I was trying to set up a number of MediaWiki 1.4 sites. I'd written a bash script that duplicates the folder hierarchy and creates hard links to the files. I then remove LocalSettings.php, and run /wiki/config.
This worked for several websites, then refused to work on one. I kept getting the message: * Script URI path: /wiki Fatal error: Cannot redeclare class namespace in /Users/xxx/Sites/yyy/wiki/includes/Namespace.php on line 52
Now the "yyy" directory, in the directory of user "xxx", was symlinked into /Library/WebServer, which is the standard place on MacOS X. I went up and down that symlinked path, looking for permission problems, and found none.
But the problem wasn't in the symliked path! The home directory of user "xxx" had somehow gotten perms of "-rwxr-x--x" -- there was no read permission for others, which included the user "www" that Apache runs under! User "xxx" and I had the same group, so I was able to go into the directory with no problem.
I thought it a rather strange error message for a permission problem several levels up!

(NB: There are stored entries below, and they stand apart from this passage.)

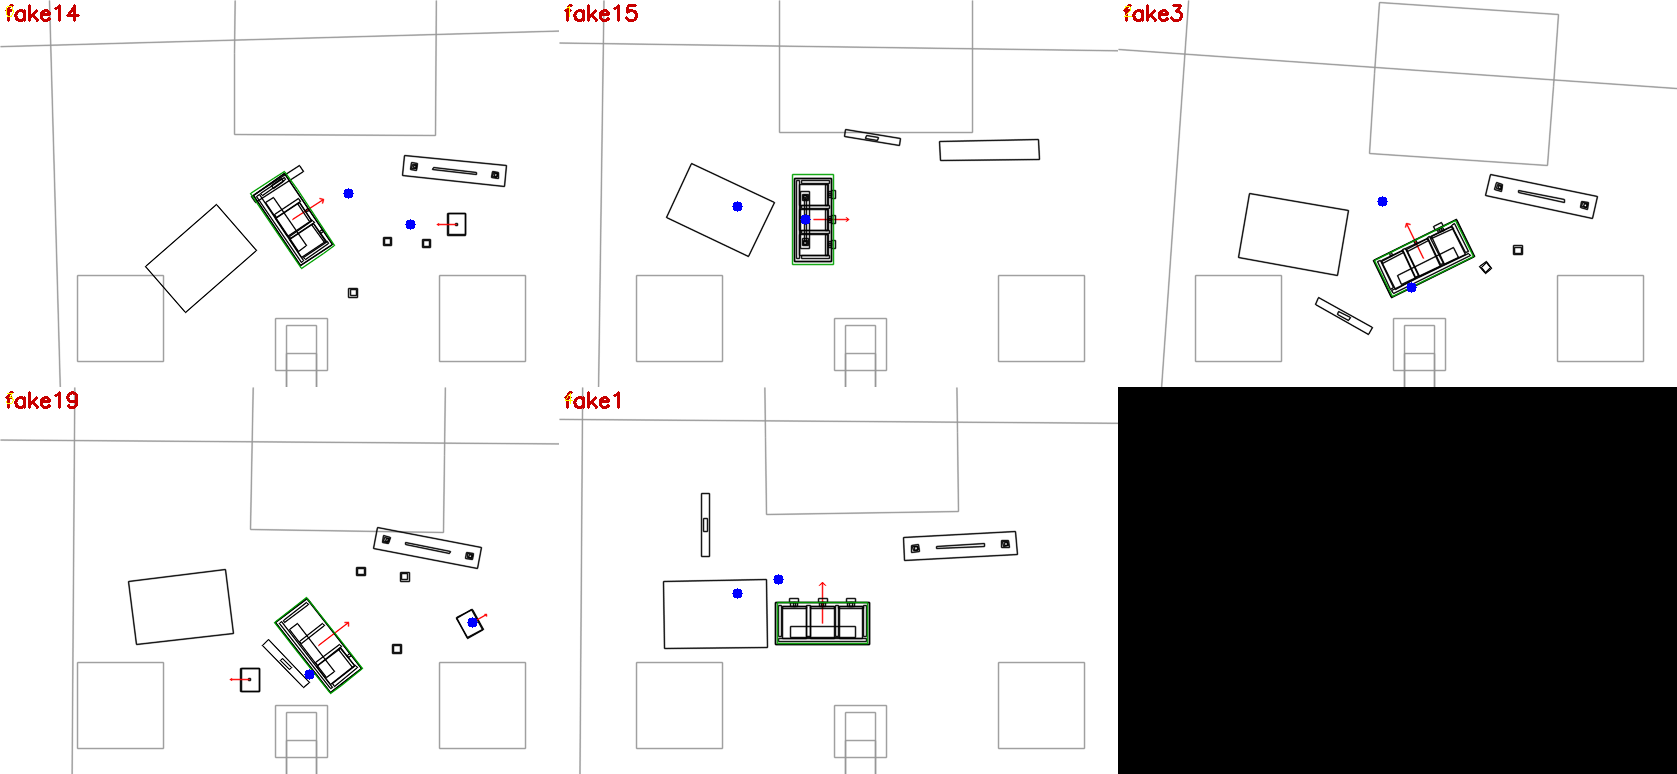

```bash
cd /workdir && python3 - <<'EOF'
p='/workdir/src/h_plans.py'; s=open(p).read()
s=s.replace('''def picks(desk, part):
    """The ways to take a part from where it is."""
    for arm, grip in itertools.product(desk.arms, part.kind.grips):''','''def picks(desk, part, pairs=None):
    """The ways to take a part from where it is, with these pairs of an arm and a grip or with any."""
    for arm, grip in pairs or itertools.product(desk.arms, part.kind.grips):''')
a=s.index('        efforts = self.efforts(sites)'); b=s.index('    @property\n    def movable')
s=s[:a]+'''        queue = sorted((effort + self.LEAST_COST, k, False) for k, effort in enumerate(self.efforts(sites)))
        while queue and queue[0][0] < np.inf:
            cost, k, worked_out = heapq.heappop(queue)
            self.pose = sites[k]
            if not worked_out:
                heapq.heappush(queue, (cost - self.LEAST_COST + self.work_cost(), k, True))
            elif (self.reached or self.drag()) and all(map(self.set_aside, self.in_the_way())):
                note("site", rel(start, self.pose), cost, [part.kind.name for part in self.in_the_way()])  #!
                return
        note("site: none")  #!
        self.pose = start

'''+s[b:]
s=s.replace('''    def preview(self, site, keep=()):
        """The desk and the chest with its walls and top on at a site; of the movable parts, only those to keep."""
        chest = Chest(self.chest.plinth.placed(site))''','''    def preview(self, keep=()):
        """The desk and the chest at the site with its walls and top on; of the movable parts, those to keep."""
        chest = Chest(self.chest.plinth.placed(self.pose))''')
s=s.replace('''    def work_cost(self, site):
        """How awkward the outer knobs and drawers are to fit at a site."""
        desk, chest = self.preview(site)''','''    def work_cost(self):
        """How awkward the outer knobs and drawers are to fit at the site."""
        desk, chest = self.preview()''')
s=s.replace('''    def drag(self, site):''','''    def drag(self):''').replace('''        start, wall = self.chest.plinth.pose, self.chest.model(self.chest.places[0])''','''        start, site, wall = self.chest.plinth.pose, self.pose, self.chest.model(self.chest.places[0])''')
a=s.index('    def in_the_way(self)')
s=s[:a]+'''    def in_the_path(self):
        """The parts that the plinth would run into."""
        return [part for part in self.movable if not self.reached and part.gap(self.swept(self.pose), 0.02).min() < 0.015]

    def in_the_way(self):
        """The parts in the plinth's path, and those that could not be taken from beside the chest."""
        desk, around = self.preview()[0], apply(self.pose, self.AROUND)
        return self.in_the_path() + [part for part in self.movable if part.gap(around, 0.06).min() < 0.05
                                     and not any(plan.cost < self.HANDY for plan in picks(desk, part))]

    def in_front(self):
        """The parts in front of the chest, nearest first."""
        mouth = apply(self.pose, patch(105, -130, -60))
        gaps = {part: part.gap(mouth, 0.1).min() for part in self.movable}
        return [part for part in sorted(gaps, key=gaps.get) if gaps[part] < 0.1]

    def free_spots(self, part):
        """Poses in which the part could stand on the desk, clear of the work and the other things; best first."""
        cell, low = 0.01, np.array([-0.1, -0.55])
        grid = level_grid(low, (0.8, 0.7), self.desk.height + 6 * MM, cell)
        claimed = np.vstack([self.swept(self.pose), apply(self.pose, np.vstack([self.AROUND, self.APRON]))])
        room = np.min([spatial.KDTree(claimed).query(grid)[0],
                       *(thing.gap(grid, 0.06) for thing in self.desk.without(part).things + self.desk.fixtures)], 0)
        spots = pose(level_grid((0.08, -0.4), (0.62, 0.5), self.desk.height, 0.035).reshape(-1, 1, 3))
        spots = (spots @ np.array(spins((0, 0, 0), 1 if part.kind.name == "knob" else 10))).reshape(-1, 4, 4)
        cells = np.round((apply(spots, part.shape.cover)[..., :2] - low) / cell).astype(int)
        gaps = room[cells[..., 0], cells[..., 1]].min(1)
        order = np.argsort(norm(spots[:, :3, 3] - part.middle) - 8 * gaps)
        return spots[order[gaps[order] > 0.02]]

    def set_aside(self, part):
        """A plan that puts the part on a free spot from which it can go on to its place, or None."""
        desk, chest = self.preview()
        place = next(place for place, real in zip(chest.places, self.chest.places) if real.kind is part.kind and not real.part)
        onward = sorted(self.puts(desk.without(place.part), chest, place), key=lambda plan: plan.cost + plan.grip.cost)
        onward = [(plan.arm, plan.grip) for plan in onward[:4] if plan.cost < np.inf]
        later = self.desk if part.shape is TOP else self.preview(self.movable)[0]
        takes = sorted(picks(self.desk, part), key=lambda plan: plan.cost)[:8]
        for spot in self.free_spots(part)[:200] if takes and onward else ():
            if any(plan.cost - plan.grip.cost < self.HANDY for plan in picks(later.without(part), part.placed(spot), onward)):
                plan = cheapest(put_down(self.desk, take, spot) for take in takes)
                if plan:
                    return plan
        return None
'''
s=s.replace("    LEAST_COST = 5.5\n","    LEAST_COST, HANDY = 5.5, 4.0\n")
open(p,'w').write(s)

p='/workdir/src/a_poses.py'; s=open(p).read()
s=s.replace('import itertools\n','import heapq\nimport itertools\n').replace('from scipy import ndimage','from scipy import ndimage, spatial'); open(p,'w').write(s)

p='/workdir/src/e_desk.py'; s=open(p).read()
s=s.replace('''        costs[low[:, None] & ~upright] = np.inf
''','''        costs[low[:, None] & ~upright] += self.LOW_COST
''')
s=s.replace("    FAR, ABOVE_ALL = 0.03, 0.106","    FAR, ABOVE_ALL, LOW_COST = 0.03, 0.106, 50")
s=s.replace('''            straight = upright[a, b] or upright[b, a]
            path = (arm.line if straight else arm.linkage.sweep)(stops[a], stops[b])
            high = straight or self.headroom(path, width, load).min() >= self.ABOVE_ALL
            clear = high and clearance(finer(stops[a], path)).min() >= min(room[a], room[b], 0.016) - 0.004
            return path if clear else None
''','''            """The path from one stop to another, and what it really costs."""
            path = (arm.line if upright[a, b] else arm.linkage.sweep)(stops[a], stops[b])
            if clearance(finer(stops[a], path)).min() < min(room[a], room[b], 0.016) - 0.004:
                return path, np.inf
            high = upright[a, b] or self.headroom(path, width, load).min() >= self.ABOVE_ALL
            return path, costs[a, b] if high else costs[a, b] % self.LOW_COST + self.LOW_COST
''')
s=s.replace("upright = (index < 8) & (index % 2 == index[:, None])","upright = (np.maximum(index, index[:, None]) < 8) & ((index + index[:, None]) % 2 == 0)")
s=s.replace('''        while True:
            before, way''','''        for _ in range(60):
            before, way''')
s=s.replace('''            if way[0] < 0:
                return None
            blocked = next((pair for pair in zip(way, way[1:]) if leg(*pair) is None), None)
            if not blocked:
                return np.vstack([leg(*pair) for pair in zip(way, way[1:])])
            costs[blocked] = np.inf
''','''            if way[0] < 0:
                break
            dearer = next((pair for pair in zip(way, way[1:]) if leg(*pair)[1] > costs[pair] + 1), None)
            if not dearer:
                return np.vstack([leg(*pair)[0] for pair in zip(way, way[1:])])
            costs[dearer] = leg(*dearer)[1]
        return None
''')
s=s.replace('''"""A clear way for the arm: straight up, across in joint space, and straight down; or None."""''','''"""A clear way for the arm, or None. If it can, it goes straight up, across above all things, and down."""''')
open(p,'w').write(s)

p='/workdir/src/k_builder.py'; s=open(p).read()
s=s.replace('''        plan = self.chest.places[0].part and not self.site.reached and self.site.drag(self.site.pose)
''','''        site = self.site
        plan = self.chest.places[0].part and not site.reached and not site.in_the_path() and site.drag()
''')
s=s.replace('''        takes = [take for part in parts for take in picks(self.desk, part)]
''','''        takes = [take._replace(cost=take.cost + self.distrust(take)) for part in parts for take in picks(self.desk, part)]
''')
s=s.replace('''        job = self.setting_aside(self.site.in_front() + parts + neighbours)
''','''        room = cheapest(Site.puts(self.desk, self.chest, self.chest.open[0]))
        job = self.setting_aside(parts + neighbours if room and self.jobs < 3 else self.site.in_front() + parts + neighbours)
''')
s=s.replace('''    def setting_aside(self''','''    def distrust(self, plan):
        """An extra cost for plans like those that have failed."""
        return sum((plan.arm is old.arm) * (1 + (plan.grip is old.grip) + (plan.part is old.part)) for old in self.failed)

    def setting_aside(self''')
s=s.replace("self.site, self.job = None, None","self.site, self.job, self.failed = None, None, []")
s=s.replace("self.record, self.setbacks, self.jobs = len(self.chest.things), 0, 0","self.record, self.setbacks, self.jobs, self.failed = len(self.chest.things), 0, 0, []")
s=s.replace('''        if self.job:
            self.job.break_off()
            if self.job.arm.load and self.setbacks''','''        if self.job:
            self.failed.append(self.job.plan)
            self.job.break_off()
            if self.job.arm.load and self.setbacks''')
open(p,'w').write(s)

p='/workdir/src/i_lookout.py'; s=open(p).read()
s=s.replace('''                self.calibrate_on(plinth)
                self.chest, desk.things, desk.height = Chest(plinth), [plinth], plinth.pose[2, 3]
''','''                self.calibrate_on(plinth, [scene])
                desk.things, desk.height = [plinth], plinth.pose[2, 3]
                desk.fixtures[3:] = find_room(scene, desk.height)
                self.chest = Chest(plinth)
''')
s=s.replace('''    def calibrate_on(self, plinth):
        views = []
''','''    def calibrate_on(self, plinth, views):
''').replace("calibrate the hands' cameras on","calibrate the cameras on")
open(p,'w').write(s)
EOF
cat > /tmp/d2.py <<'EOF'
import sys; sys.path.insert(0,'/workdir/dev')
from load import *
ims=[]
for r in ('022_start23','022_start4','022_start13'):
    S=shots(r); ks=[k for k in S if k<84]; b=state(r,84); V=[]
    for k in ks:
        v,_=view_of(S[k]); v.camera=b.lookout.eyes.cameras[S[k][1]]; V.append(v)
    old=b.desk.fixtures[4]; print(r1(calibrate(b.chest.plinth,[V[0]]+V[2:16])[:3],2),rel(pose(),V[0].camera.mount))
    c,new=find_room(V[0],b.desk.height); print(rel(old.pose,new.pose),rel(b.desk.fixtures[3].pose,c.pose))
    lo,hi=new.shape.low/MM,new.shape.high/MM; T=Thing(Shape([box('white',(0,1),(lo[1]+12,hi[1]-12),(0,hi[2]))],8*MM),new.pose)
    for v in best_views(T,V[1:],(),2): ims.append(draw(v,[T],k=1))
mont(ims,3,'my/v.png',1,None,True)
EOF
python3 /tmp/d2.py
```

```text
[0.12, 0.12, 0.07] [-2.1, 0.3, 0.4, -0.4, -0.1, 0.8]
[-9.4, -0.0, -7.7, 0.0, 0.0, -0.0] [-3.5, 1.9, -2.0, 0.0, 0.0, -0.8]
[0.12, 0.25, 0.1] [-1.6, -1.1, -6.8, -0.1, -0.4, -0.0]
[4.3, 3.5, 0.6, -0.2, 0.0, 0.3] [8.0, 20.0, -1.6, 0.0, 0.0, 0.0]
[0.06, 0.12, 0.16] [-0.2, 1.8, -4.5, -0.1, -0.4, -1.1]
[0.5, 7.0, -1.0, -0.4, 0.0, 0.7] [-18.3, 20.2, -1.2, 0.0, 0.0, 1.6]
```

:::: Sex is hereditary. If your parents never had it, chances are you won’t either. -- Joseph Fischer :::: Jan Steinman http://www.Bytesmiths.com/Van
On Mon, 28 Mar 2005 19:57:28 -0800, Jan Steinman Jan@bytesmiths.com wrote:
I was trying to set up a number of MediaWiki 1.4 sites. I'd written a bash script that duplicates the folder hierarchy and creates hard links to the files. I then remove LocalSettings.php, and run /wiki/config.
This worked for several websites, then refused to work on one. I kept getting the message: * Script URI path: /wiki Fatal error: Cannot redeclare class namespace in /Users/xxx/Sites/yyy/wiki/includes/Namespace.php on line 52
Now the "yyy" directory, in the directory of user "xxx", was symlinked into /Library/WebServer, which is the standard place on MacOS X. I went up and down that symlinked path, looking for permission problems, and found none.
But the problem wasn't in the symliked path! The home directory of user "xxx" had somehow gotten perms of "-rwxr-x--x" -- there was no read permission for others, which included the user "www" that Apache runs under! User "xxx" and I had the same group, so I was able to go into the directory with no problem.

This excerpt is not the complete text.